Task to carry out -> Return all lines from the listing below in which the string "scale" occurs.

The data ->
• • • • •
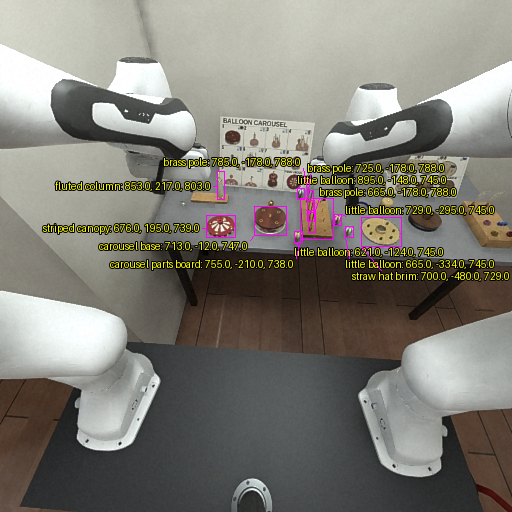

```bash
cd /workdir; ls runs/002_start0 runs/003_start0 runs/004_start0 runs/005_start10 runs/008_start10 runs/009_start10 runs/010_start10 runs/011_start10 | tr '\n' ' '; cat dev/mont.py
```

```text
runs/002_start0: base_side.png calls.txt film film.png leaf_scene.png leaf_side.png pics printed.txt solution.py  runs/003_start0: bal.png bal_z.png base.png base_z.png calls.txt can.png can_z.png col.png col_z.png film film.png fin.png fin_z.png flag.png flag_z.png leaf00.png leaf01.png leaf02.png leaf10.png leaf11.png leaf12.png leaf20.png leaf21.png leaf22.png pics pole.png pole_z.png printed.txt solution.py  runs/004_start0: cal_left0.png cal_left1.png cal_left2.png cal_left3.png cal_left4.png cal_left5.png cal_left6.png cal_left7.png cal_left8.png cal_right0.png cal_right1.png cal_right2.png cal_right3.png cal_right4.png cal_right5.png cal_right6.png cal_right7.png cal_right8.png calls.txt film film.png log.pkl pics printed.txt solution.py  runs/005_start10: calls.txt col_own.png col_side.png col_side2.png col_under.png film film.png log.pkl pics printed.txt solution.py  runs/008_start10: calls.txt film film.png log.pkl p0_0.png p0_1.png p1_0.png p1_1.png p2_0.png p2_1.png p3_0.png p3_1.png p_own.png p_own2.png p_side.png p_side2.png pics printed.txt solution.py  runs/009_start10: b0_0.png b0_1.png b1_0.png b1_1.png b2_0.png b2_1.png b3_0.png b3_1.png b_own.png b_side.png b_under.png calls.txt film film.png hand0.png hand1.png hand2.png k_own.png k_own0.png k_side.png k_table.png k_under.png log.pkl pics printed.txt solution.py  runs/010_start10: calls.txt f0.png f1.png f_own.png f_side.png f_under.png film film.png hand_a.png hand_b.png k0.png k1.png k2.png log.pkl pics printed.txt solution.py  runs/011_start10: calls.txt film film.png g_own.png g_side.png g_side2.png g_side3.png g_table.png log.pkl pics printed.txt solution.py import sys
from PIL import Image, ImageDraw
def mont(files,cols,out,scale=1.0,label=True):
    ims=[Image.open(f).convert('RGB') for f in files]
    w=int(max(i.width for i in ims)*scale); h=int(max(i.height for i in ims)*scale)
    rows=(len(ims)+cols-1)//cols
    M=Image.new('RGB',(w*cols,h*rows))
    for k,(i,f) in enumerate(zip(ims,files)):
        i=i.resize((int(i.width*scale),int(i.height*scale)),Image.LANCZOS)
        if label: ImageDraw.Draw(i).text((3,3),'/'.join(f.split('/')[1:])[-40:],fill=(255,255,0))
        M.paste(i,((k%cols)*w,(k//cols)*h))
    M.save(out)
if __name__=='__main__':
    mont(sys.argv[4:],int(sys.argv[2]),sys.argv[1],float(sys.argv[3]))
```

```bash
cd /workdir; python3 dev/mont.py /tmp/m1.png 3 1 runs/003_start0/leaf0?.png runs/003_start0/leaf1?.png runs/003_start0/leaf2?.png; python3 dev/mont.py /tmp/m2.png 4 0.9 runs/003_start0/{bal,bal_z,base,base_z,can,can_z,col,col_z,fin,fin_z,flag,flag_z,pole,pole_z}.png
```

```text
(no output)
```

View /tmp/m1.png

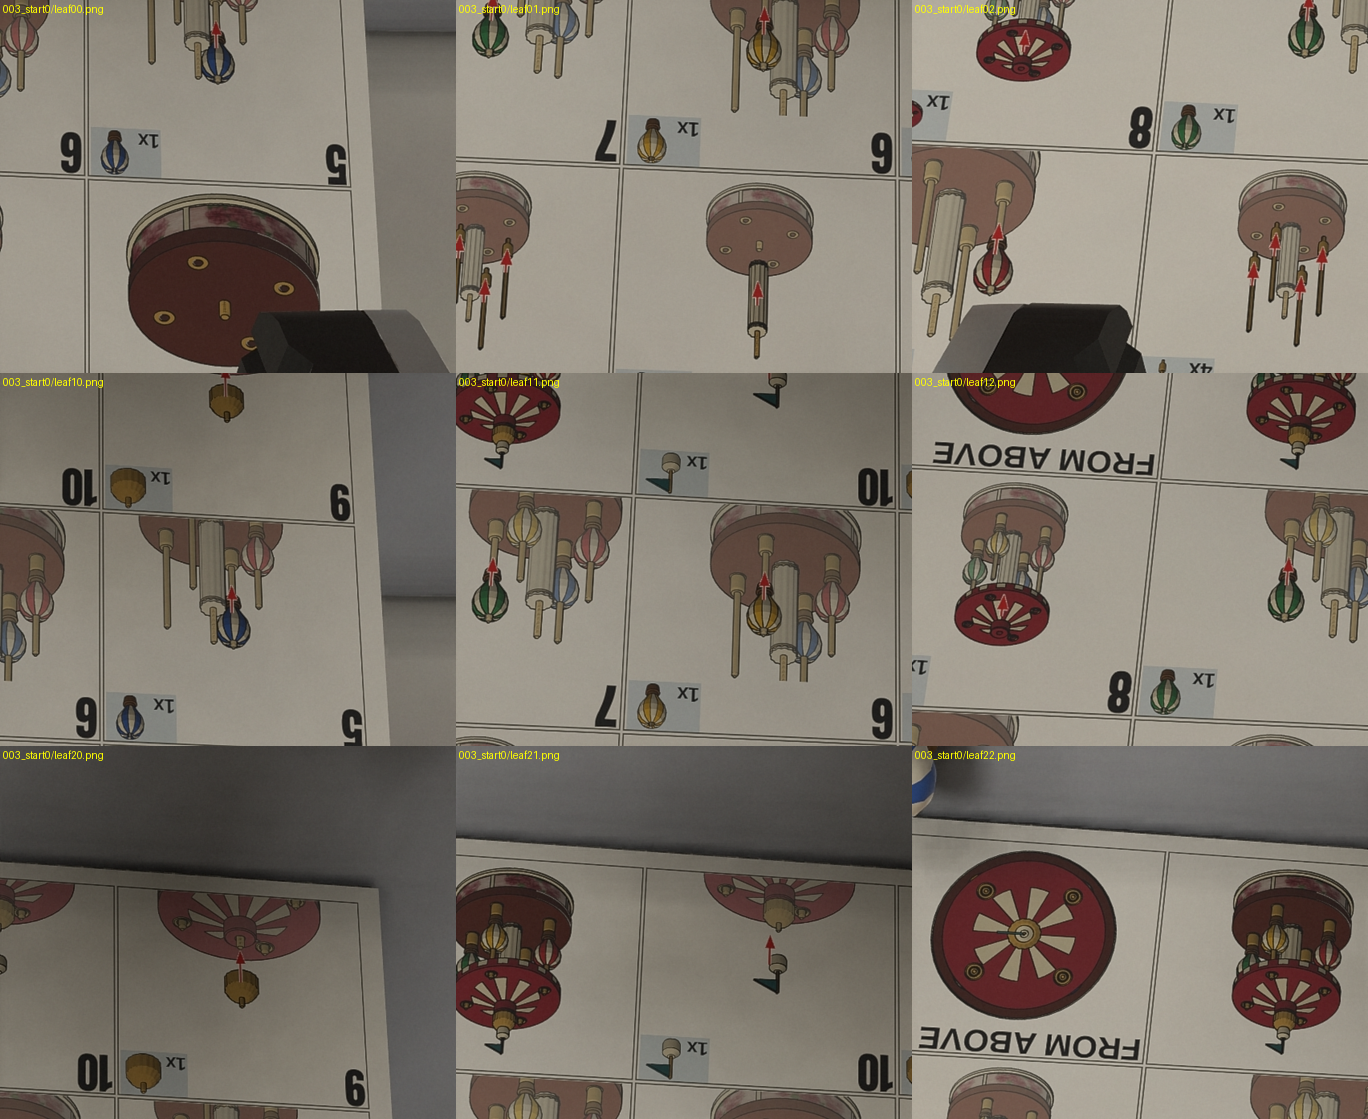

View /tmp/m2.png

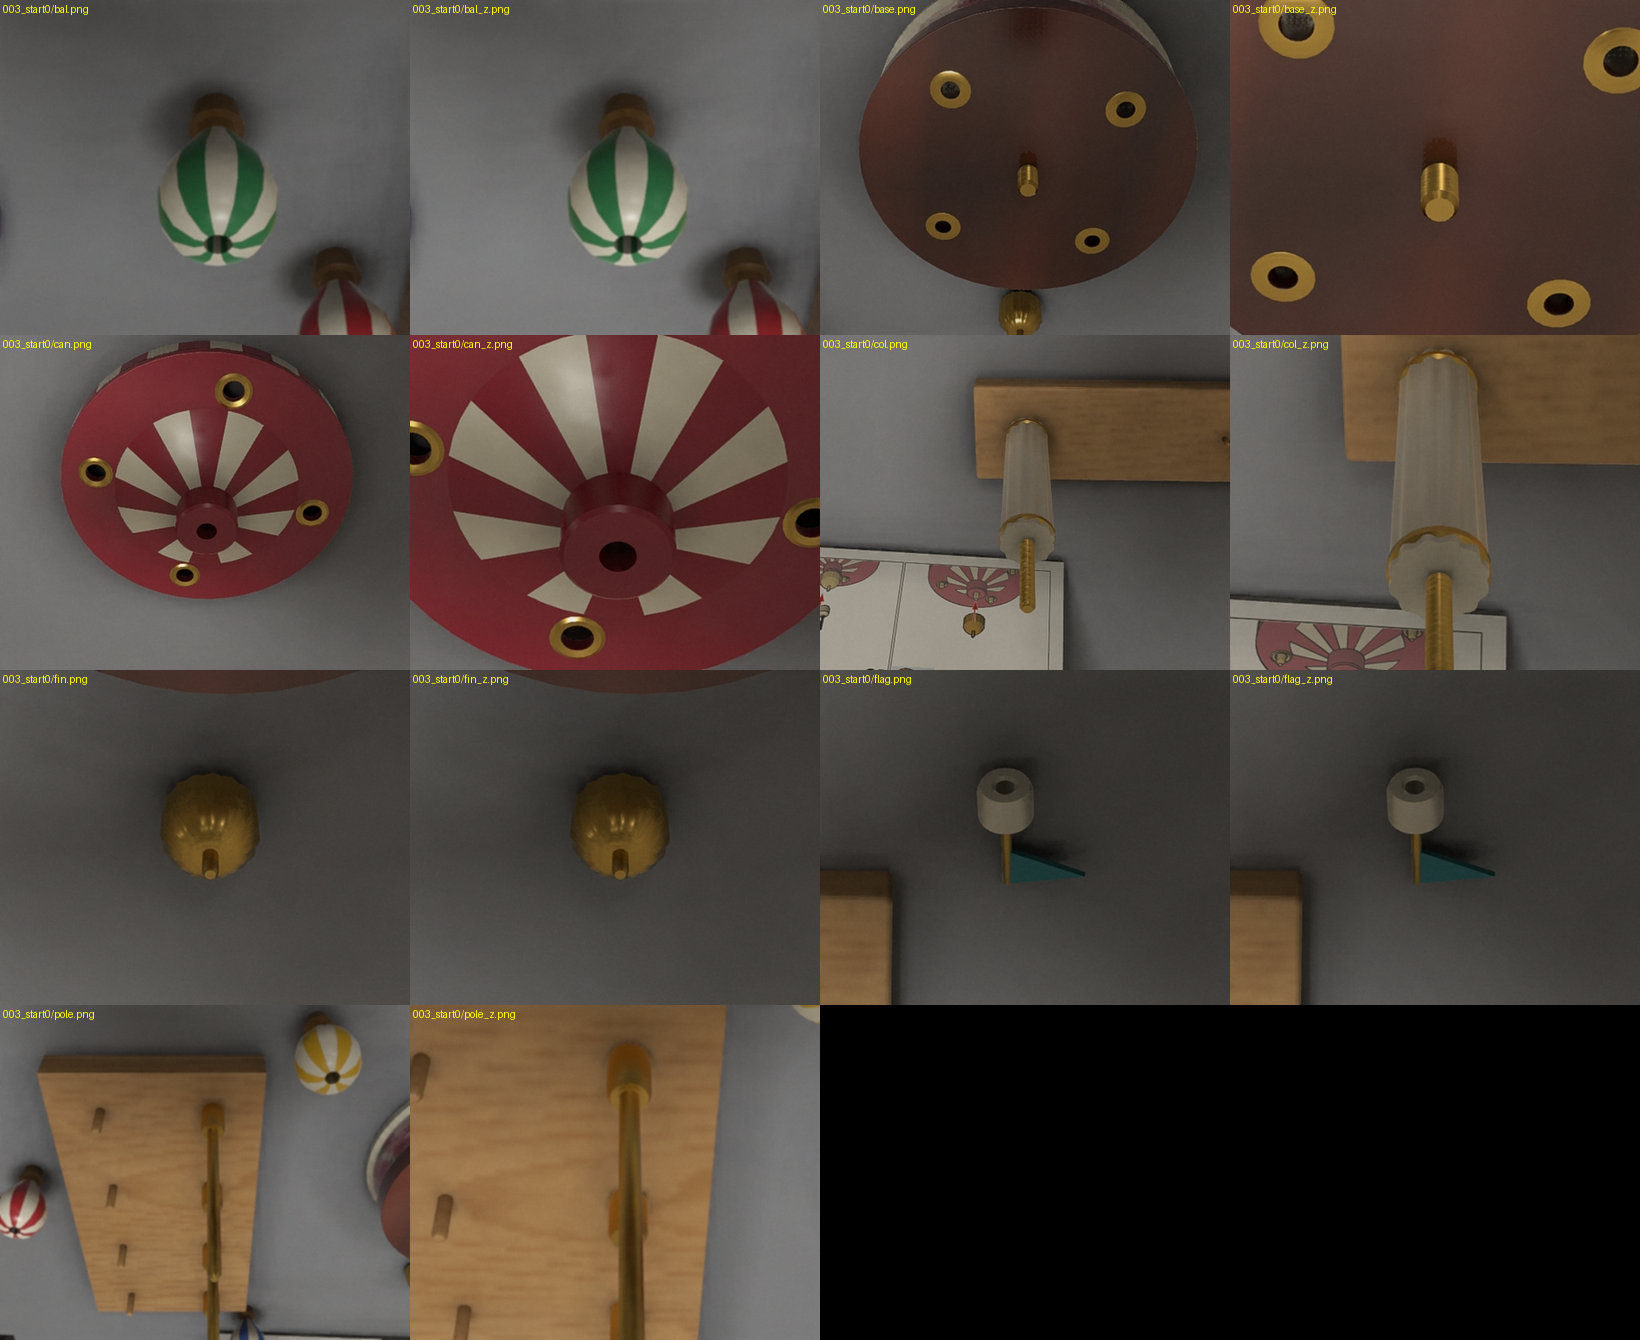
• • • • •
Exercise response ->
def mont(files,cols,out,scale=1.0,label=True):
    w=int(max(i.width for i in ims)*scale); h=int(max(i.height for i in ims)*scale)
        i=i.resize((int(i.width*scale),int(i.height*scale)),Image.LANCZOS)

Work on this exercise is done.